データベーススペシャリスト試験 過去問 2023年(令和5年) 秋期 午後Ⅰ 問1
電子機器の製造受託会社における調達システムの概念データモデリング
基板上に電子部品を実装した電子機器の製造受託会社であるA社は,自動車や家電などの製品開発を行う得意先から電子機器の試作品の製造を受託し,電子部品の調達と試作品の製造を行う。今回,調達システムの概念データモデル及び関係スキーマを再設計した。
現行業務
- 組織
- 組織は,組織コードで識別し,組織名をもつ。組織名は重複しない。
- 組織は,階層構造であり,いずれか一つの上位組織に属する。
- 役職
役職は,役職コードで識別し,役職名をもつ。役職名は重複しない。
- 社員
- 社員は,社員コードで識別し,氏名をもつ。同姓同名の社員は存在し得る。
- 社員は,いずれかの組織に所属し,複数の組織に所属し得る。
- 一部の社員は,各組織において役職に就く。同一組織で複数の役職には就かない。
- 社員には,所属組織ごとに,業務内容の報告先となる社員が高々1名決まっている。
- 得意先と仕入先
- 製造受託の依頼元を得意先,電子部品の調達先を仕入先と呼ぶ。
- 得意先と仕入先とを併せて取引先と呼ぶ。取引先は,取引先コードを用いて識別し,取引先名と住所をもつ。
- 取引先が,得意先と仕入先のどちらに該当するかは,取引先区分で分類している。得意先と仕入先の両方に該当する取引先は存在しない。
- 仕入先は,電子部品を扱う商社である。A社は,仕入先と調達条件(単価,ロットサイズ,納入可能年月日)を交済て調達する。仕入先ごとに昨年度調達金額をもつ。
- 得意先は,昨年度受注金額をもつ。
- 品目
- 試作品を構成する電子部品を品目と呼び,電子部品メーカー(以下,メーカーという)が製造している。
① 品目は,メーカーが付与するメーカー型式番号で識別する。メーカー型式番号は,メーカー間で重複しない。
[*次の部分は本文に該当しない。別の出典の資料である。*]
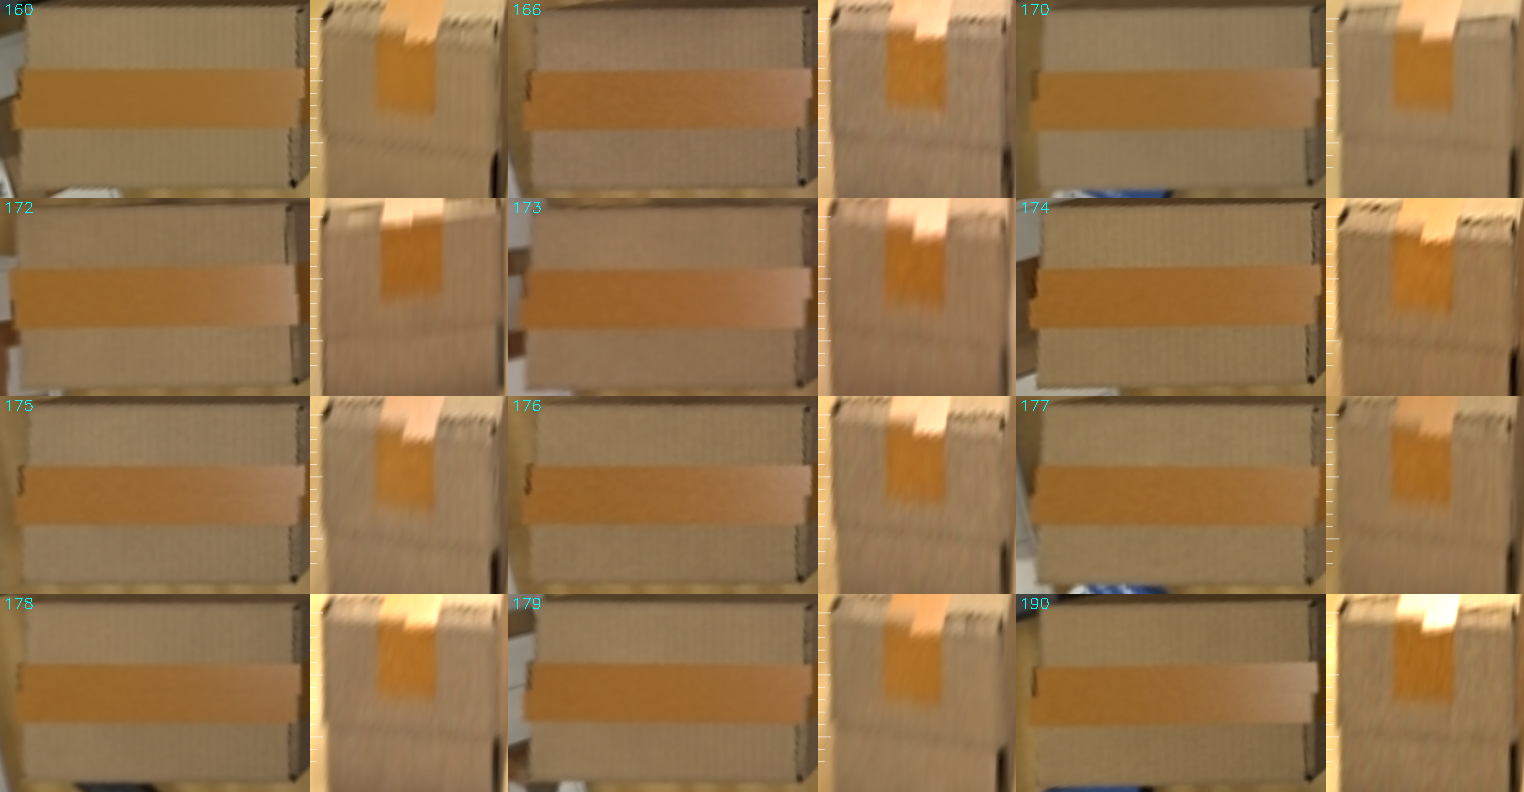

② メーカー各社が発行する電子部品カタログでメーカー型式番号を調みれると,電子部品の仕様や電気的特性は記載されているが,単価やロットサイズは記載されていない。
- 品目は,メーカーが付けたブランドのいずれか一つに属する。
① ブランドは、ブランドコードで識別し,ブランド名をもつ。② 仕入先は,幾つものブランドを扱っており,同じブランドを異なる仕入先から調達することができる。仕入先ごとに,どのブランドを取り扱っているかを登録している。
- 品目は,品目のグループである品目分類のいずれか一つに属する。品目分類は,品目分類コードで識別し,品目分類名をもつ。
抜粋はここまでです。